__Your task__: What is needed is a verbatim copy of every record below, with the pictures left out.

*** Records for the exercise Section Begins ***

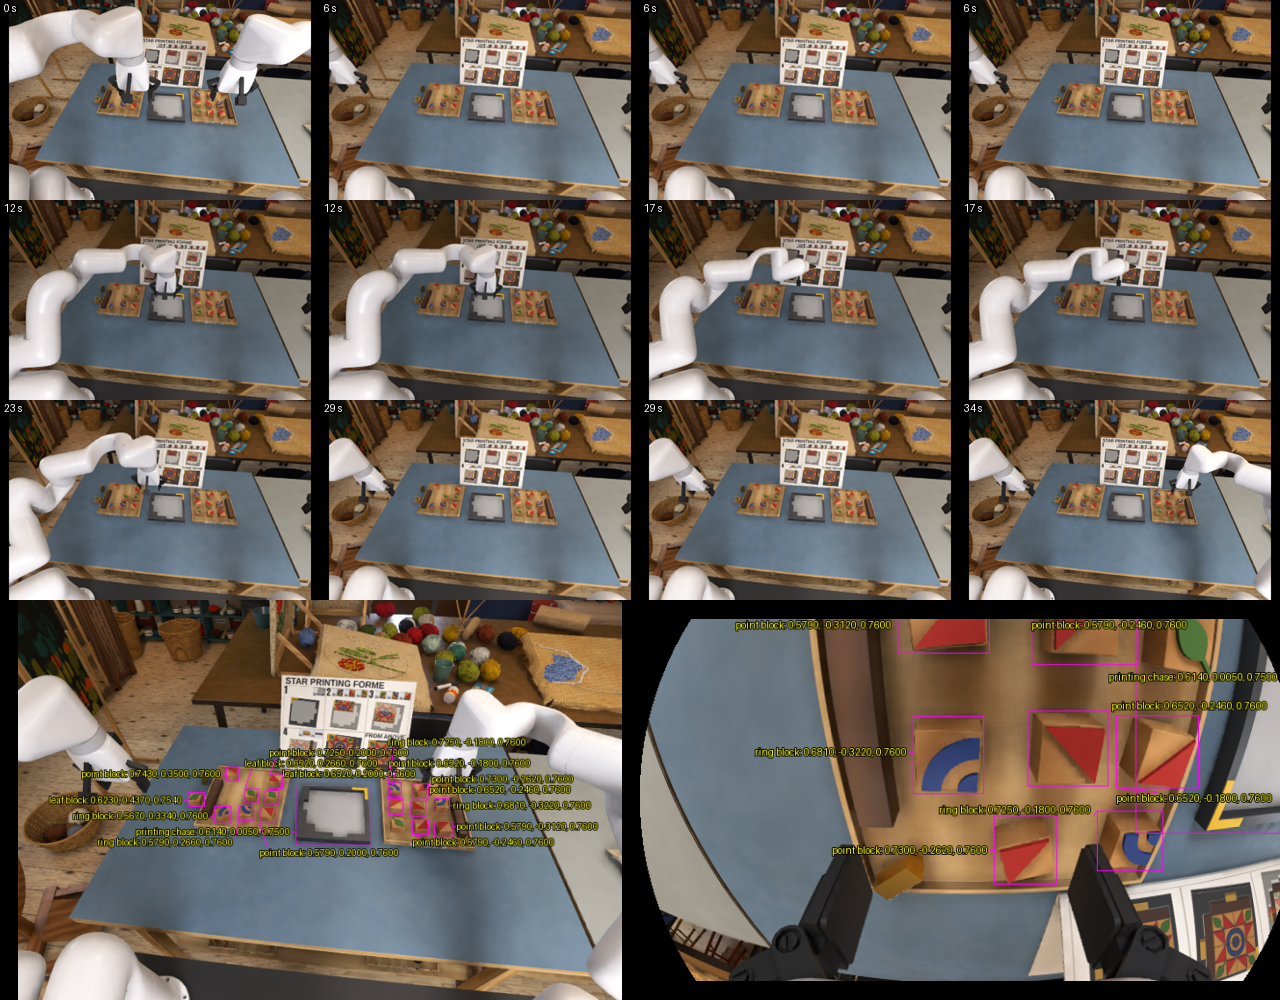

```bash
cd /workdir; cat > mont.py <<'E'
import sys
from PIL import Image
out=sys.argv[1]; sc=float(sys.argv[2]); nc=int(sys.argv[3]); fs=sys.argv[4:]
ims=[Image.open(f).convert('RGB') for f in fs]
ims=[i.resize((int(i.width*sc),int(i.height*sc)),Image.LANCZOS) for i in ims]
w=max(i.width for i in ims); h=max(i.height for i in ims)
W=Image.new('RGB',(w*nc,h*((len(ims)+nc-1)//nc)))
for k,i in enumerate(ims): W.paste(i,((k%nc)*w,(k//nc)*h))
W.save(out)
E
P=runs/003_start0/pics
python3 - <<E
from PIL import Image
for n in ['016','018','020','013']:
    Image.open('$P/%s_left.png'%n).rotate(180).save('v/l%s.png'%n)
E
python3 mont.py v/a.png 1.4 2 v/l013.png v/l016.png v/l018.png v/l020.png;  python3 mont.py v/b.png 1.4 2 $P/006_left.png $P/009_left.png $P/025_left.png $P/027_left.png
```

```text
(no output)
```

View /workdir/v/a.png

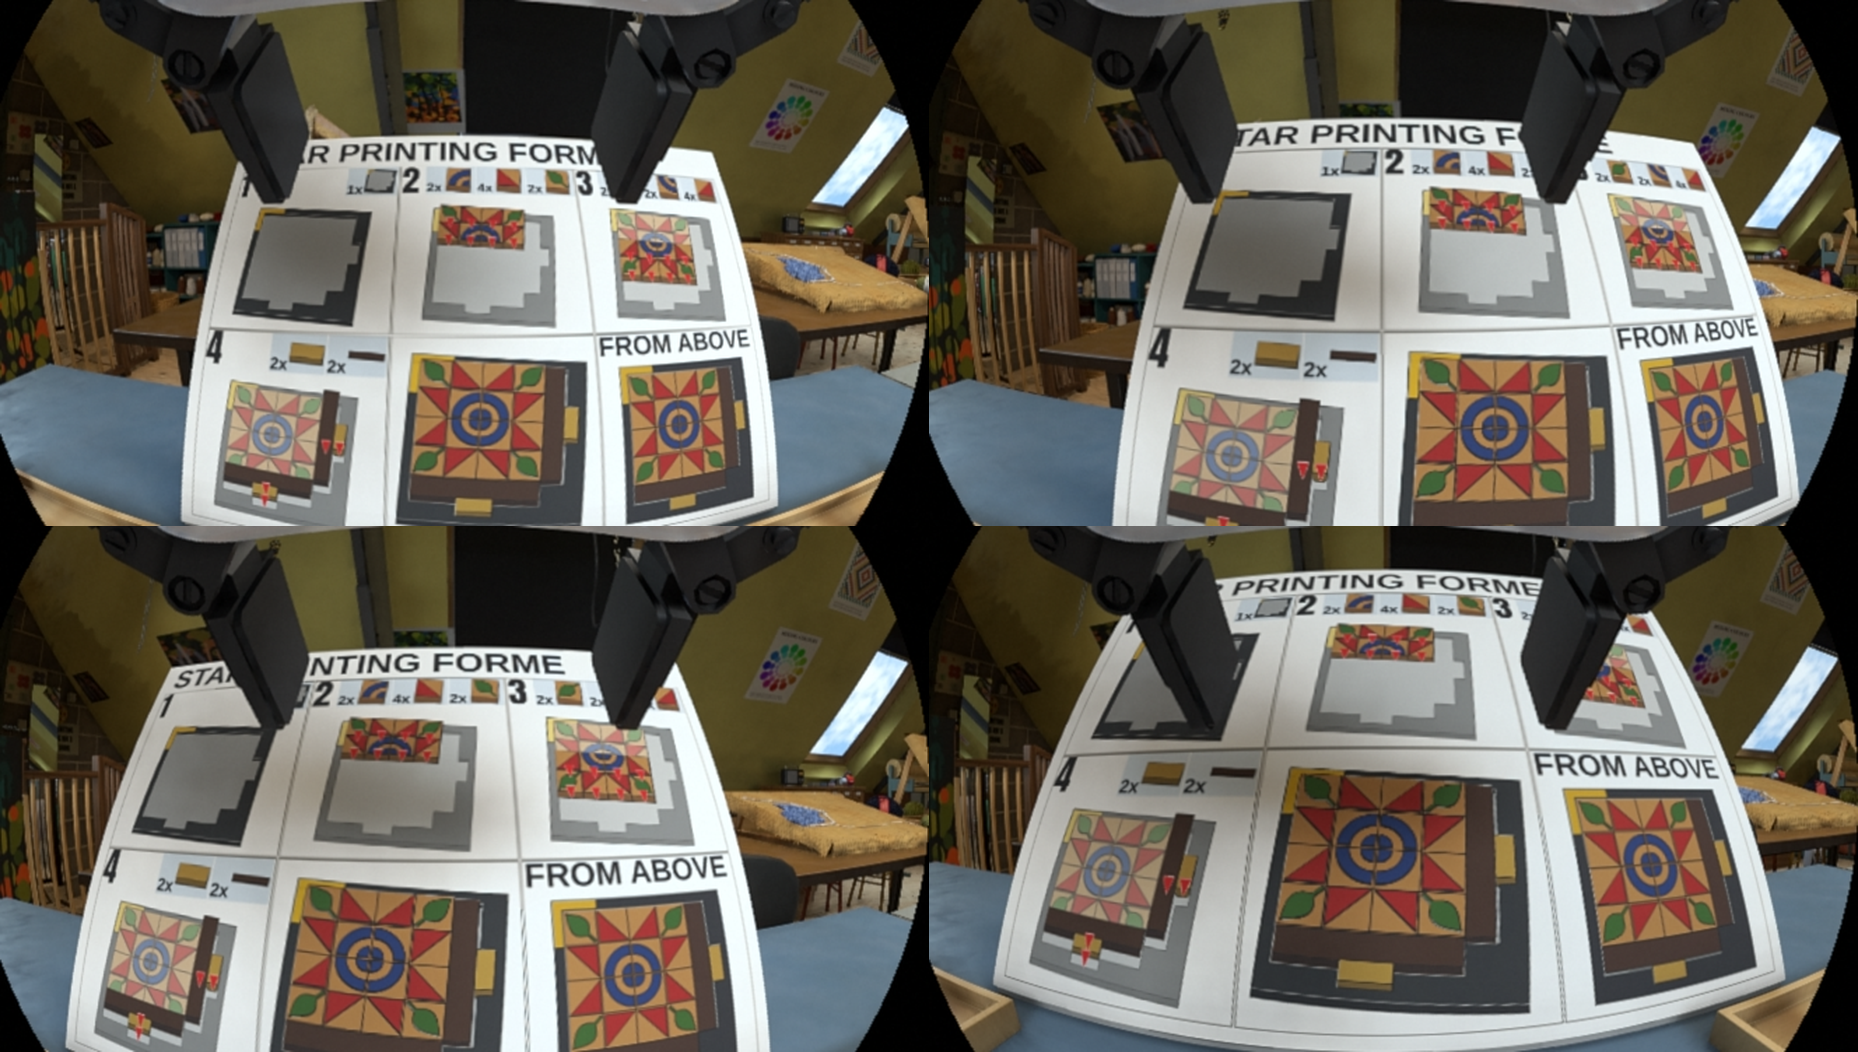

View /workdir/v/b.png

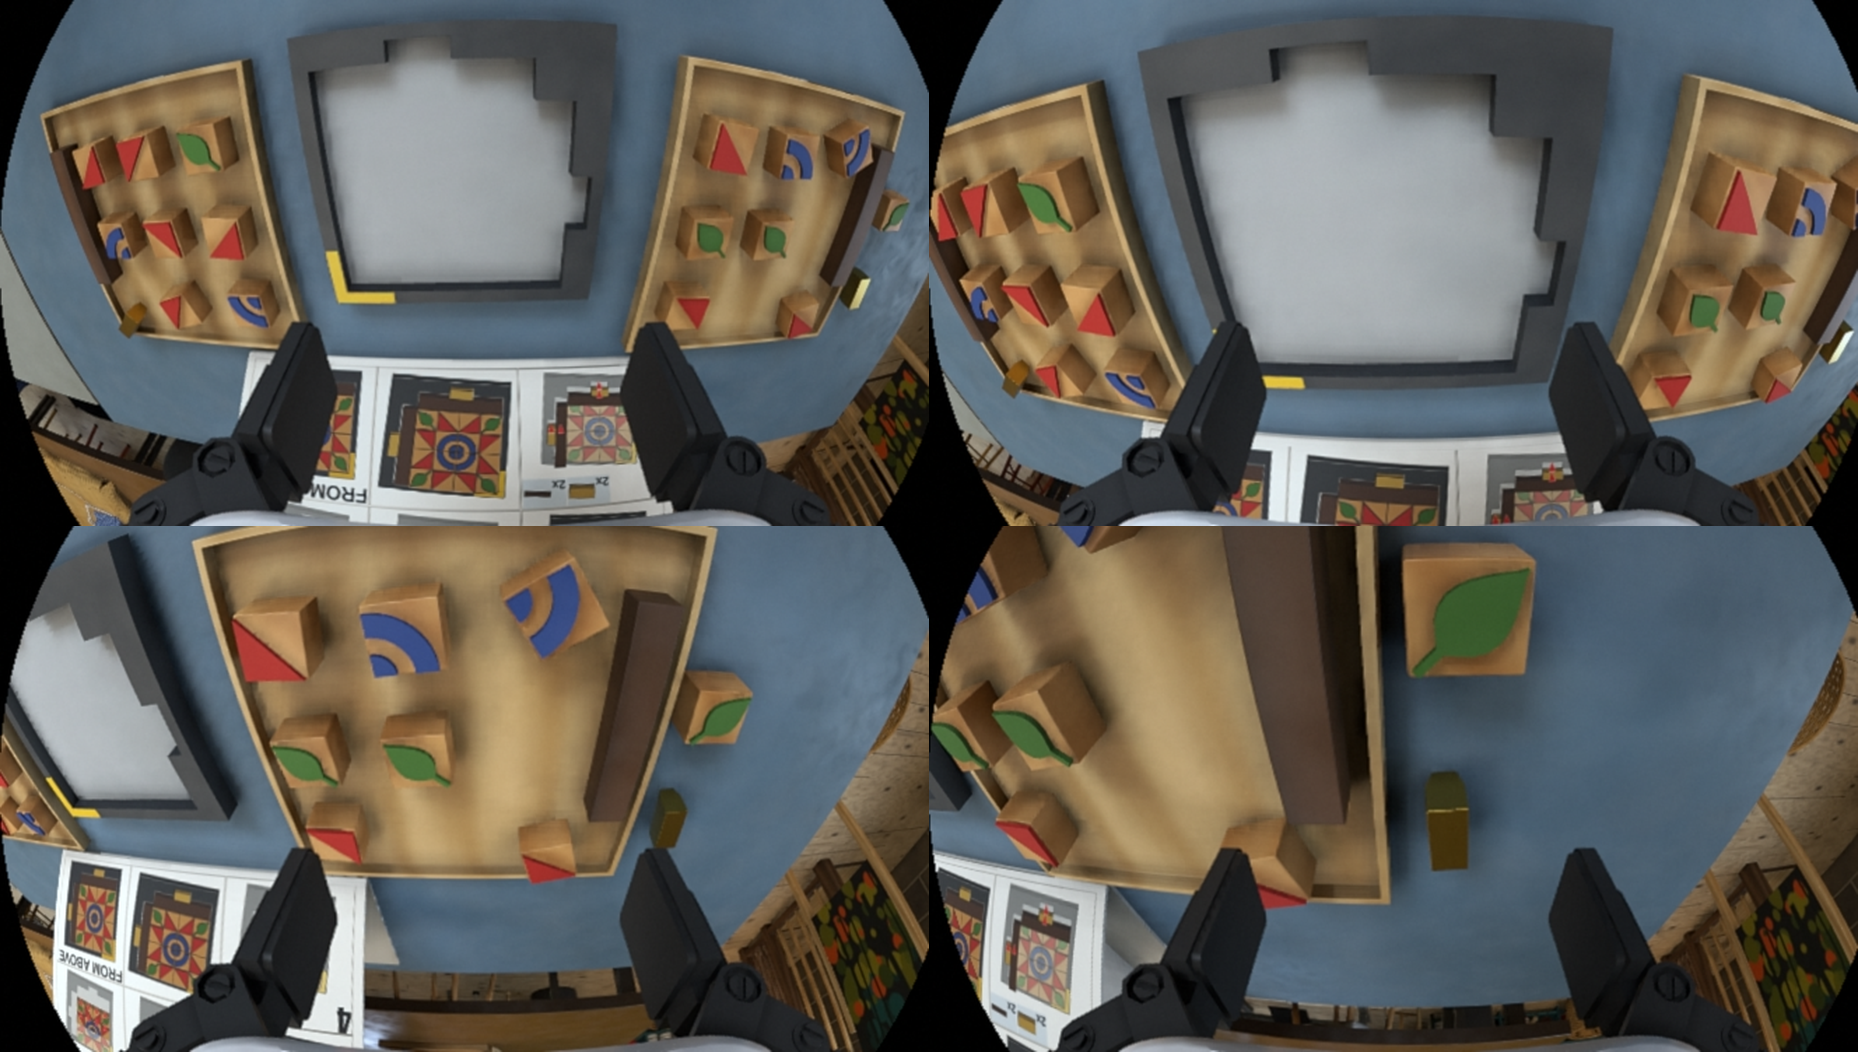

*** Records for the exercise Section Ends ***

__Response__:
```bash
cd /workdir; cat > mont.py <<'E'
import sys
from PIL import Image
out=sys.argv[1]; sc=float(sys.argv[2]); nc=int(sys.argv[3]); fs=sys.argv[4:]
ims=[Image.open(f).convert('RGB') for f in fs]
ims=[i.resize((int(i.width*sc),int(i.height*sc)),Image.LANCZOS) for i in ims]
w=max(i.width for i in ims); h=max(i.height for i in ims)
W=Image.new('RGB',(w*nc,h*((len(ims)+nc-1)//nc)))
for k,i in enumerate(ims): W.paste(i,((k%nc)*w,(k//nc)*h))
W.save(out)
E
P=runs/003_start0/pics
python3 - <<E
from PIL import Image
for n in ['016','018','020','013']:
    Image.open('$P/%s_left.png'%n).rotate(180).save('v/l%s.png'%n)
E
python3 mont.py v/a.png 1.4 2 v/l013.png v/l016.png v/l018.png v/l020.png;  python3 mont.py v/b.png 1.4 2 $P/006_left.png $P/009_left.png $P/025_left.png $P/027_left.png
```

```text
(no output)
```

View /workdir/v/a.png


View /workdir/v/b.png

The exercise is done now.